Sports shooting at the Olympics

At the 2000 Summer Olympics, women's skeet shooting was included for the first time. The competition was held on 21 September, with Zemfira Meftahatdinova becoming the inaugural champion.

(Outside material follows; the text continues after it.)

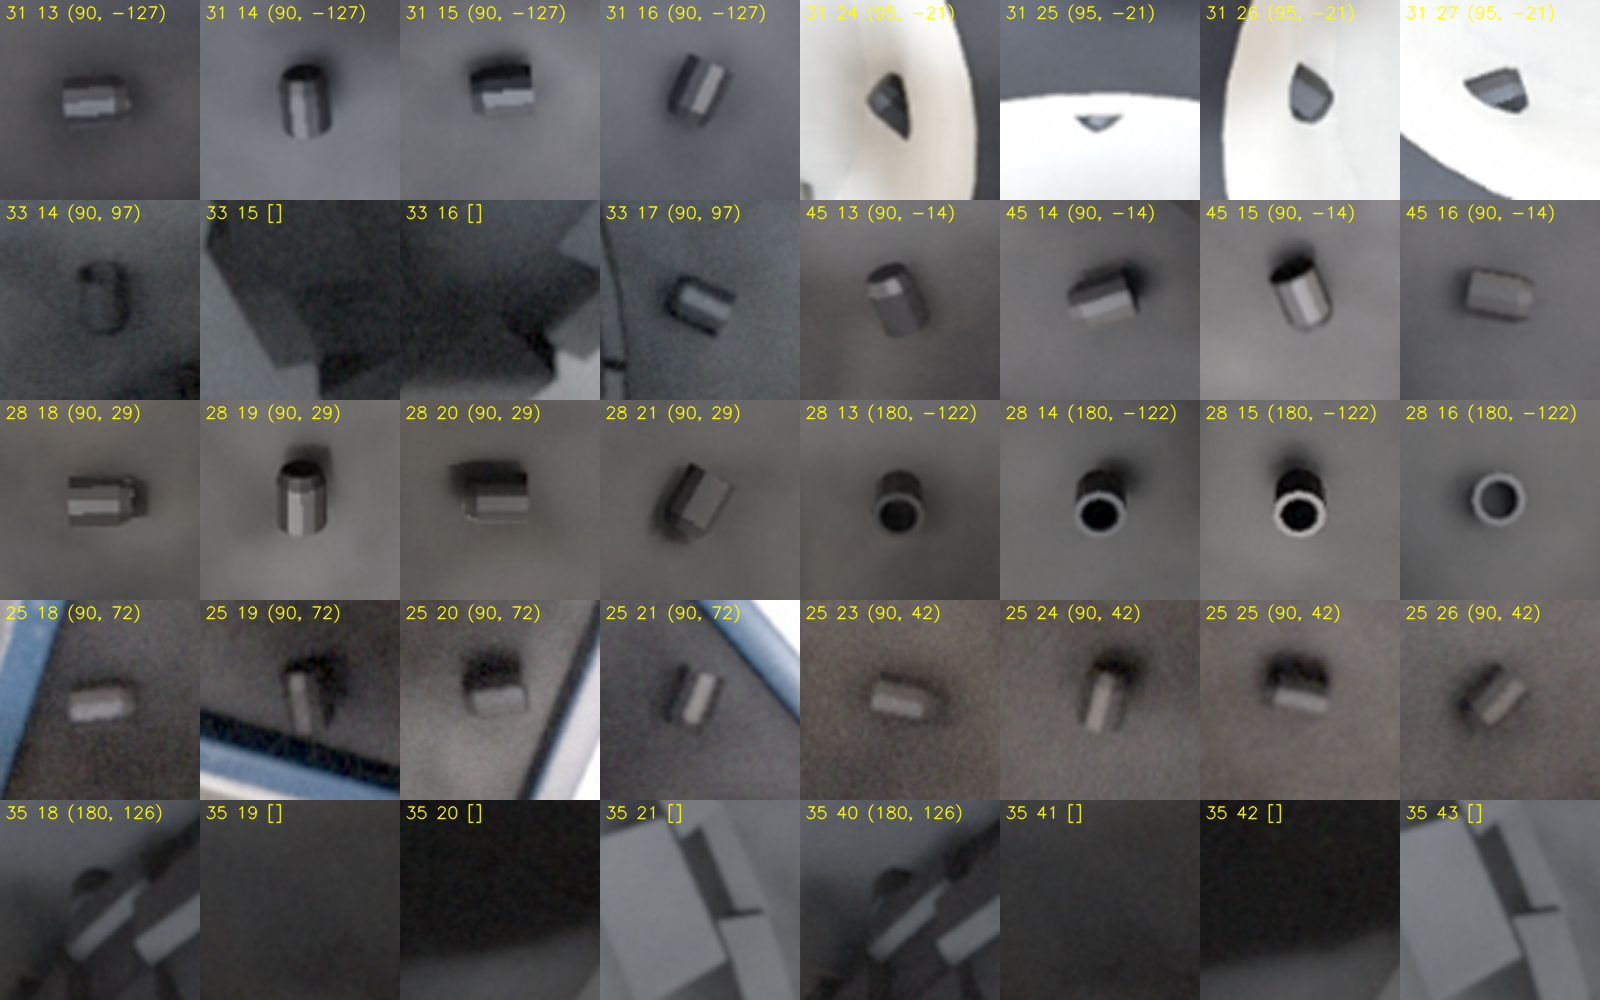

The only woman to previously win a skeet competition at the Olympics, Zhang Shan (who won the 1992 competition open to both men and women) participated but did not reach the final.

==Records==
Prior to this competition, the existing World and Olympic records were as follows.

Qualification records
| World record | Svetlana Demina (RUS) | 75 | Kumamoto, Japan | 1 June 1999 |
| Olympic record | New event | — |  |  |

Final records
| World record | Svetlana Demina (RUS) | 99 (75+24) | Kumamoto, Japan | 1 June 1999 |
| Olympic record | New event | — |  |  |

==Qualification round==

| Rank | Athlete | Country | Score | Notes |
|---|---|---|---|---|
| 1 | Zemfira Meftahatdinova | Azerbaijan | 73 | Q OR |
| 2 | Diána Igaly | Hungary | 71 | Q |
| 3 | Cindy Shenberger | United States | 70 | Q |
| 4 | Erdzhanik Avetisyan | Russia | 70 | Q |
| 4 | Tash Lonsdale | Australia | 70 | Q |
| 6 | Svetlana Demina | Russia | 70 | Q |
| 7 | Kim Rhode | United States | 69 |  |
| 8 | Zhang Shan | China | 69 |  |
| 9 | Kim Myong-hwa | North Korea | 69 |  |
| 9 | Sophia Miaouli | Cyprus | 69 |  |
| 11 | Maarit Lepomäki | Finland | 68 |  |
| 11 | Cristina Vitali | Italy | 68 |  |
| 13 | Andrea Stranovská | Slovakia | 67 |  |

OR Olympic record – Q Qualified for final

==Final==

| Rank | Athlete | Qual | Final | Total | 5th place shoot-off | Bronze shoot-off | Notes |
|---|---|---|---|---|---|---|---|
| 1st place, gold medalist(s) | Zemfira Meftahatdinova (AZE) | 73 | 25 | 98 |  |  | OR |
| 2nd place, silver medalist(s) | Svetlana Demina (RUS) | 70 | 25 | 95 |  |  |  |
| 3rd place, bronze medalist(s) | Diána Igaly (HUN) | 71 | 22 | 93 |  | 4 |  |
| 4 | Tash Lonsdale (AUS) | 70 | 23 | 93 |  | 3 |  |
| 5 | Cindy Shenberger (USA) | 70 | 22 | 92 | 6 |  |  |
| 6 | Erdzhanik Avetisyan (RUS) | 70 | 22 | 92 | 5 |  |  |

OR Olympic record

==Sources==
- "Official Report of the XXVII Olympiad — Shooting"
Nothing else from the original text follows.